Reckoning with Change

Updated: Feb 15, 2021

I'm taking a break from the relationship series because, to be honest, I'm still reeling from the beginning of a new year and a new semester chocked-full of changes.


I want to talk a little about the concept of change.


My take? I have a love-hate relationship with it.


On one hand, I love change because I often become restless staying in one place too long. On the other hand, change is painful. We've all experienced change in some form or another over the past year, and I dare say many of us wish we hadn't.


I have this letter board in my room. Last summer, at the beginning of August, I spelled out the phrase, You don't grow when you're comfortable. I don't remember where I initially found that quote (probably Pinterest), but per usual, I never got around to changing it.


So, there those words loomed on my dank Cross Third wall for the entire first semester of my junior year.


At the time, I liked that quote because I had just started dating my ex-boyfriend--my first-ever relationship--and I struggled a lot with fear. I had become so comfortable being single that I didn't realize how jarring it would be stepping into a relationship. It was a season I had never ventured in before, and that quote reminded me that change might not be comfortable initially, but through that experience, I would grow in ways I had never been able to grow before.


Around that same time, on the day before classes began, I received an email that would alter the course of my carefully-planned remaining year-and-a-half of college: my upcoming semester abroad had been postponed until the spring of 2022.


When I opened that email, my heart plummeted. It wasn't just a canceled trip; it was a broken dream I had been anticipating since high school. It was a taunting of all my insecurities come to life, having given up my position as a resident assistant to pursue the once-in-a-lifetime opportunity to study in Cambridge, United Kingdom for four months. That news deflated my anticipation for the year to come--as if COVID-19 hadn't already done that. I had to reckon with severe disappointment and roll with the punches 2020 kept throwing, completely uncomfortable and wildly out of my safe zone.

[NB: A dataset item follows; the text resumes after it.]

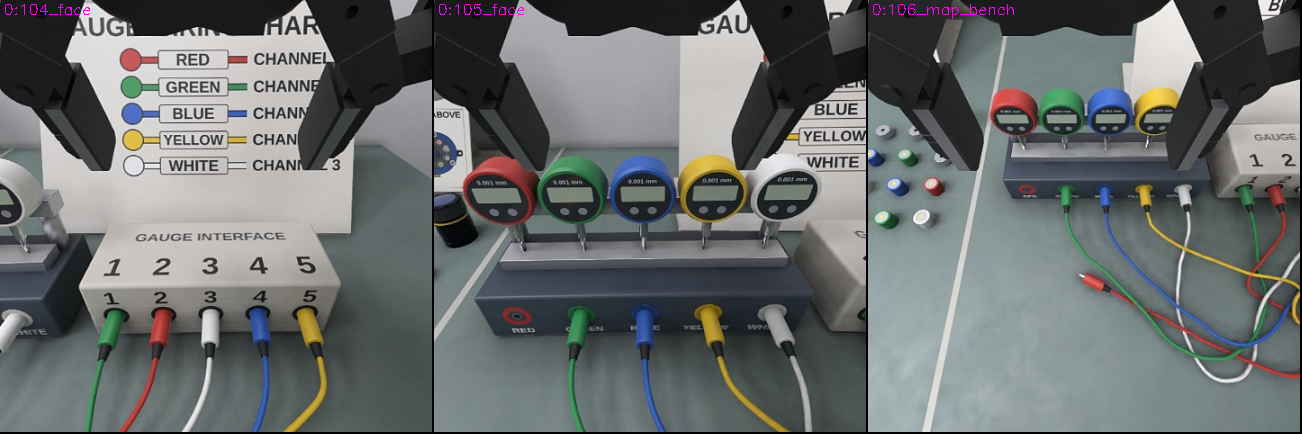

As summer transitioned to fall, one season of my life collapsed into another. I broke up with my boyfriend, and I had to learn how to grow through the change of beginning and ending my first relationship. I uncomfortably approached the Lord with my fears, doubts, and second-guesses, working through emotions of inadequacy and insecurity. After years of longing to be in a serious relationship, I found great peace in time, realizing that, to my knowledge, I have quite a bit of it. While many of my peers are getting engaged and living the dream I once held so tightly as a freshman, I am content just living, the Lord and me, for a little while.


Deep into the semester, with winter fast-approaching, I grew quickly into my shoes of academia, making a tidy little home in the English department. I consumed chapters and chapters of novels, nonfiction essays, rhetoric books, and JSTOR articles; I spent almost all of my late afternoons and evenings on the third floor of Squires Library, hidden among the shelves, furiously typing away or reading. I was in the trenches of my first 400-level literature course, and to finish the class well, I had to focus my energy on keeping up with the endless workload. As challenging and mentally-exhausting as that class was, I learned that I am capable of writing 20+ page-papers and could likely succeed in graduate school. Through the discomfort of studying constantly, I grew exponentially as a student and even began researching M.F.A. creative writing programs for post-grad life.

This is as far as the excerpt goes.